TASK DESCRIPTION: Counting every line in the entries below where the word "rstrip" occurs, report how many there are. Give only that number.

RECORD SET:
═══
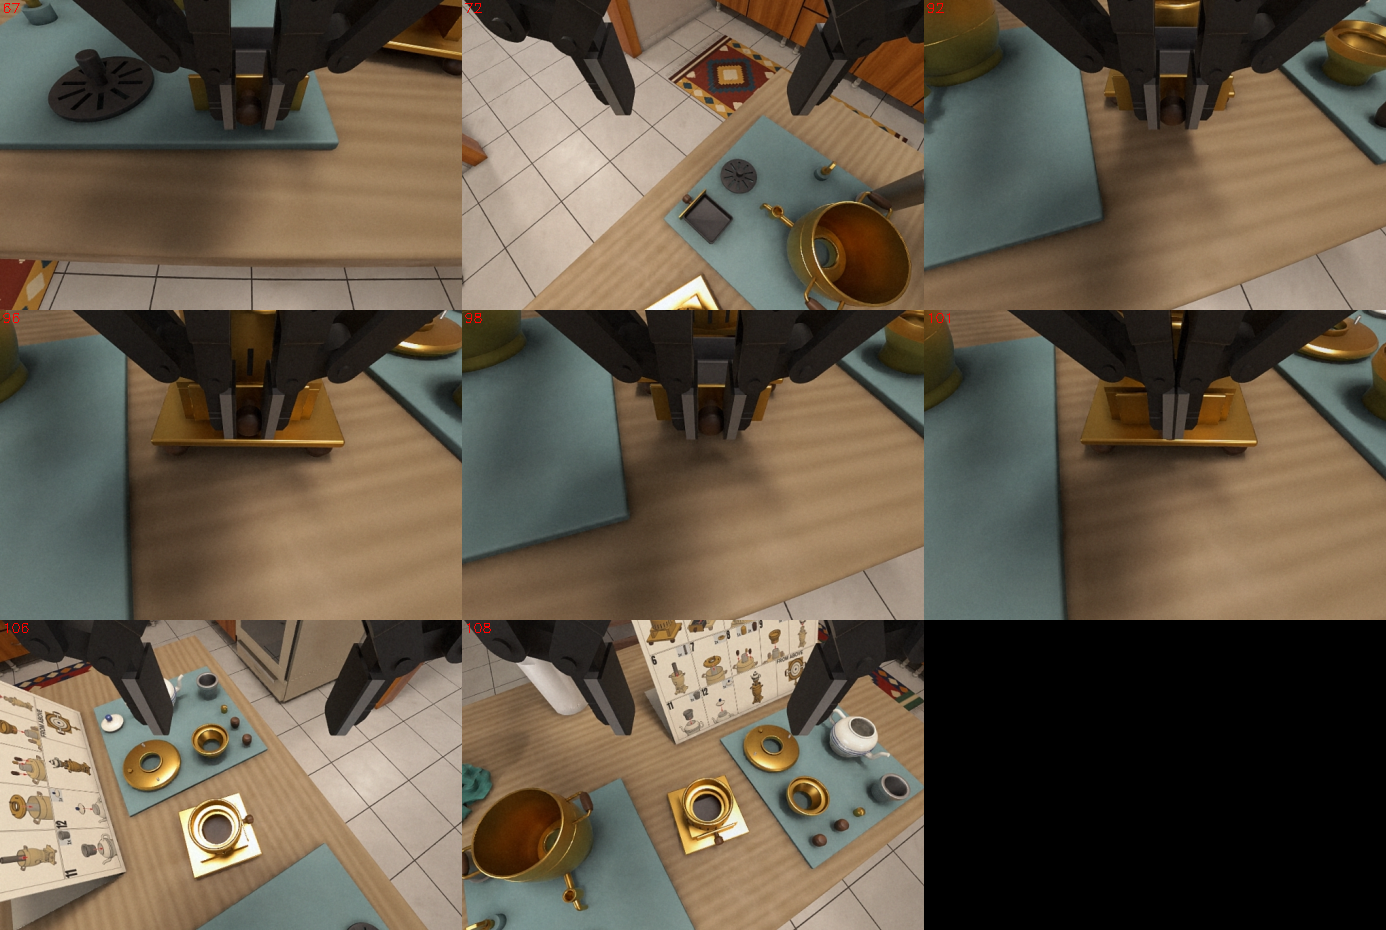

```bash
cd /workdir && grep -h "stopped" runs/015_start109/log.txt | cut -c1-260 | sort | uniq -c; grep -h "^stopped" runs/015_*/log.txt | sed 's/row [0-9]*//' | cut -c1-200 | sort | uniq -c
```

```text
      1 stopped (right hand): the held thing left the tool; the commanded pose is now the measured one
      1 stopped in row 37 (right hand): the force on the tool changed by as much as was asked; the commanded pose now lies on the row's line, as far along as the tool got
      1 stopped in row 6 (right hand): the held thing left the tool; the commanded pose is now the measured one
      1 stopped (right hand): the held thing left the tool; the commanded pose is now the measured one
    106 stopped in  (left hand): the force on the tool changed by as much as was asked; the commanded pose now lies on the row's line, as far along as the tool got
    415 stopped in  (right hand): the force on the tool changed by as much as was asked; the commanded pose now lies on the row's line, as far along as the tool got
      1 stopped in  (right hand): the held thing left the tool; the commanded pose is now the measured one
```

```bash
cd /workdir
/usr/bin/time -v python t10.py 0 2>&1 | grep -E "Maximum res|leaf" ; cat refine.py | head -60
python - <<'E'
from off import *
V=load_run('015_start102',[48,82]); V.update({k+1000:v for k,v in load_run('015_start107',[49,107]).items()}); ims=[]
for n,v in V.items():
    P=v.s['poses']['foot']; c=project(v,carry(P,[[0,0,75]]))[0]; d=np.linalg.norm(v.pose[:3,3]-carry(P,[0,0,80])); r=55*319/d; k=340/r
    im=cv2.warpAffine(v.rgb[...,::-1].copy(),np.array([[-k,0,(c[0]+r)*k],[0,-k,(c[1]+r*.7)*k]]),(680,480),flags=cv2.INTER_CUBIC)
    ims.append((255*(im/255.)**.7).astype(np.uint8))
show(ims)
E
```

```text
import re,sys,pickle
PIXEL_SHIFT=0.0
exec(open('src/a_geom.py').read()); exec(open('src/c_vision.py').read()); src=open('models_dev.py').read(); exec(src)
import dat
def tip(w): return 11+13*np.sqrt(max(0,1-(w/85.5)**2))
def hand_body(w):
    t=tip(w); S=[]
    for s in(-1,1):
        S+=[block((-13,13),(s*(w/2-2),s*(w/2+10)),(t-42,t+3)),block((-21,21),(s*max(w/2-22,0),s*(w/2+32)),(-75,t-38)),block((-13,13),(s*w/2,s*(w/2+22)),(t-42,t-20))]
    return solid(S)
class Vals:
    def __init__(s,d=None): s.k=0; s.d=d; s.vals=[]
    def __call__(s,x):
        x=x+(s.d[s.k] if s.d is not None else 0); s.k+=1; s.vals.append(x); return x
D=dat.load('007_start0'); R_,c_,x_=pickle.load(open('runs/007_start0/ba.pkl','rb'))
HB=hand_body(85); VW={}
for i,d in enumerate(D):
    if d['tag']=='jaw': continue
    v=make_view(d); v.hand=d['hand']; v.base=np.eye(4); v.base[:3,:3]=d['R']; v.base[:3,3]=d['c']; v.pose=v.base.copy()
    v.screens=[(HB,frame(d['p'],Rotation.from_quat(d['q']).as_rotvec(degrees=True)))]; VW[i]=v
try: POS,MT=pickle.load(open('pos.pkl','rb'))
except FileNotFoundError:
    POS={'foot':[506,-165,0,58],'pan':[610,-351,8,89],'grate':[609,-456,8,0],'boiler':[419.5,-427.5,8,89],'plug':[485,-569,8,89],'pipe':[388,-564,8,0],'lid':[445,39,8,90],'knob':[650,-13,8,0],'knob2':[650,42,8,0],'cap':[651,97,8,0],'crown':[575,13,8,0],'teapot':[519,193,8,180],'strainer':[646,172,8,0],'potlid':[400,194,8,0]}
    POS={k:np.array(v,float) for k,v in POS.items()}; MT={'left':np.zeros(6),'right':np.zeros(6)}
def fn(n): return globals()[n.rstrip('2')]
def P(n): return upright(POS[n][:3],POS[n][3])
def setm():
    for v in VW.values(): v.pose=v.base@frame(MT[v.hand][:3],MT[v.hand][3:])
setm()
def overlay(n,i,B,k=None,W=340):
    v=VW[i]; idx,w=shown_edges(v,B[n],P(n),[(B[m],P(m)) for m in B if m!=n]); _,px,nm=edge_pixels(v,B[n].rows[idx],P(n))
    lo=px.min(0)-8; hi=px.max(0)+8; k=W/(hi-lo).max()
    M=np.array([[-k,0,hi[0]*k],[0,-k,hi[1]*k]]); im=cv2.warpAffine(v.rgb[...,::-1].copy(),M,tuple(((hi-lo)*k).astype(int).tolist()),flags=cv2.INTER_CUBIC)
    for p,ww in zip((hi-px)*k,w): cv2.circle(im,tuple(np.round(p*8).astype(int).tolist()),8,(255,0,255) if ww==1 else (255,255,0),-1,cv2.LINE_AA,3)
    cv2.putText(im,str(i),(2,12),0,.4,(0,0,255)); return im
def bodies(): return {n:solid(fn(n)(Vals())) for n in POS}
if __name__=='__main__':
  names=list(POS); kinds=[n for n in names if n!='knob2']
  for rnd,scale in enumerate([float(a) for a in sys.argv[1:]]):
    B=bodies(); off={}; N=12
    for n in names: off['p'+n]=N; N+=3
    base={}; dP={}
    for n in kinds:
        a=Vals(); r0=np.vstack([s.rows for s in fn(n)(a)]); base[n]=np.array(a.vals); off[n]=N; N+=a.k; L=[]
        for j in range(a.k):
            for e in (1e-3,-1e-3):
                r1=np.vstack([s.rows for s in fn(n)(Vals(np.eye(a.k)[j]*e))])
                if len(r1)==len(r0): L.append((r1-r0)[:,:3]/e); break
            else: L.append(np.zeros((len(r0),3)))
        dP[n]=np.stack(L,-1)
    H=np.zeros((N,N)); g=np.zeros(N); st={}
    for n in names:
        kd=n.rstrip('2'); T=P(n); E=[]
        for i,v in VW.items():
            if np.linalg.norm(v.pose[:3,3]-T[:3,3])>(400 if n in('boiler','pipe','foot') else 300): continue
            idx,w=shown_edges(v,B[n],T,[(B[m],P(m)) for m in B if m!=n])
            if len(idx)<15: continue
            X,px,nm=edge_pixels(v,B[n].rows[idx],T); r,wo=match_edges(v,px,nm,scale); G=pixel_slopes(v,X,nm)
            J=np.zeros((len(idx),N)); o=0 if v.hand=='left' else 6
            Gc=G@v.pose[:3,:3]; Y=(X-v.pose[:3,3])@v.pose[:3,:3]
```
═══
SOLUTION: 2